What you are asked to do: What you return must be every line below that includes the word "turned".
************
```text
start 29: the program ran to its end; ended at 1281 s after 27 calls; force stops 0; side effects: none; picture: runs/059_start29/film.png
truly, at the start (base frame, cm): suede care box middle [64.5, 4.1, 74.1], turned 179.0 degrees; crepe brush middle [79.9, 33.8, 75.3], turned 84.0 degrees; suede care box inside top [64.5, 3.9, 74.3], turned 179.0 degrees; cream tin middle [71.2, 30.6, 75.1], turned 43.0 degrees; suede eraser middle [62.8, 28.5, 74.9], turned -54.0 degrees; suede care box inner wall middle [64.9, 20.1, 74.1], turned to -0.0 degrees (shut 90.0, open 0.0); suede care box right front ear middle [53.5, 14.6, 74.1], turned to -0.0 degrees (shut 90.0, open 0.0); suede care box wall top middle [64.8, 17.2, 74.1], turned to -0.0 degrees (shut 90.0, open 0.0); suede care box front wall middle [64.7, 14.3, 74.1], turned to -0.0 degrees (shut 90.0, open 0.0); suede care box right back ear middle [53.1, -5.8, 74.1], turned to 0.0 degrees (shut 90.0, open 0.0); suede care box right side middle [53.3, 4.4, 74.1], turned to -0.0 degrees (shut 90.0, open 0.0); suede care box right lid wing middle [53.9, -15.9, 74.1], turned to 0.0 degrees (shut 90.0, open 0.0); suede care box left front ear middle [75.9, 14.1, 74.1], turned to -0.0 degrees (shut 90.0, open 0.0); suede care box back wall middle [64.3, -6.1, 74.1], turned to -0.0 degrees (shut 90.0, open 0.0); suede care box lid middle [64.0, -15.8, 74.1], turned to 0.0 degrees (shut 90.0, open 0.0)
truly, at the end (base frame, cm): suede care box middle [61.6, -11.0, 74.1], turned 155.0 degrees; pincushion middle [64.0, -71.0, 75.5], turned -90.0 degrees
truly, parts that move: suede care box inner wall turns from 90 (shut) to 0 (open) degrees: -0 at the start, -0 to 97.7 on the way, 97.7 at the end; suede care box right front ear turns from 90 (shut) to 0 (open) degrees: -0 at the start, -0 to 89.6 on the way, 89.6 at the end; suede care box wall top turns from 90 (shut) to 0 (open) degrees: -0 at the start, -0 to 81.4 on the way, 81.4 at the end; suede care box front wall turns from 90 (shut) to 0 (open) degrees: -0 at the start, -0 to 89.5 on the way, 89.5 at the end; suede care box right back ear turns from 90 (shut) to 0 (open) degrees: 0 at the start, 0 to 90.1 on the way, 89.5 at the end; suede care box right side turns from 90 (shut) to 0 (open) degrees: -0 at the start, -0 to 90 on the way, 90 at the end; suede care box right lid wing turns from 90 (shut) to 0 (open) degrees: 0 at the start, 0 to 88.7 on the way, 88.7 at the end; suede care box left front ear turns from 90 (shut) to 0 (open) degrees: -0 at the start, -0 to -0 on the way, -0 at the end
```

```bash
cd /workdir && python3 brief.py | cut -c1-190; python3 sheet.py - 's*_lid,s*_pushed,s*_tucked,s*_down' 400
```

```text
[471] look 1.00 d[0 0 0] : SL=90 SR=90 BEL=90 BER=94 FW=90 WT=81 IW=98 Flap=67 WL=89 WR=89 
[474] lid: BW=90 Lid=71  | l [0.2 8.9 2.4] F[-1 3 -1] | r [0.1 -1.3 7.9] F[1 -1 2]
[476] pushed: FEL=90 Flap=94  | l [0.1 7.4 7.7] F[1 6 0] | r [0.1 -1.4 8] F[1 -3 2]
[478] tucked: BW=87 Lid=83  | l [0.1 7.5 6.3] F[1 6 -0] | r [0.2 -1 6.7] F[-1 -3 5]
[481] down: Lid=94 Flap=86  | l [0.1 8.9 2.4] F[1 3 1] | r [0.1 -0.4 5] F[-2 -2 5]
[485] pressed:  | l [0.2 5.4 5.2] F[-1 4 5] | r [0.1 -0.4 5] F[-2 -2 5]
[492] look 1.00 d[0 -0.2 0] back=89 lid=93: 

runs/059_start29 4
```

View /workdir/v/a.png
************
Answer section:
truly, at the start (base frame, cm): suede care box middle [64.5, 4.1, 74.1], turned 179.0 degrees; crepe brush middle [79.9, 33.8, 75.3], turned 84.0 degrees; suede care box inside top [64.5, 3.9, 74.3], turned 179.0 degrees; cream tin middle [71.2, 30.6, 75.1], turned 43.0 degrees; suede eraser middle [62.8, 28.5, 74.9], turned -54.0 degrees; suede care box inner wall middle [64.9, 20.1, 74.1], turned to -0.0 degrees (shut 90.0, open 0.0); suede care box right front ear middle [53.5, 14.6, 74.1], turned to -0.0 degrees (shut 90.0, open 0.0); suede care box wall top middle [64.8, 17.2, 74.1], turned to -0.0 degrees (shut 90.0, open 0.0); suede care box front wall middle [64.7, 14.3, 74.1], turned to -0.0 degrees (shut 90.0, open 0.0); suede care box right back ear middle [53.1, -5.8, 74.1], turned to 0.0 degrees (shut 90.0, open 0.0); suede care box right side middle [53.3, 4.4, 74.1], turned to -0.0 degrees (shut 90.0, open 0.0); suede care box right lid wing middle [53.9, -15.9, 74.1], turned to 0.0 degrees (shut 90.0, open 0.0); suede care box left front ear middle [75.9, 14.1, 74.1], turned to -0.0 degrees (shut 90.0, open 0.0); suede care box back wall middle [64.3, -6.1, 74.1], turned to -0.0 degrees (shut 90.0, open 0.0); suede care box lid middle [64.0, -15.8, 74.1], turned to 0.0 degrees (shut 90.0, open 0.0)
truly, at the end (base frame, cm): suede care box middle [61.6, -11.0, 74.1], turned 155.0 degrees; pincushion middle [64.0, -71.0, 75.5], turned -90.0 degrees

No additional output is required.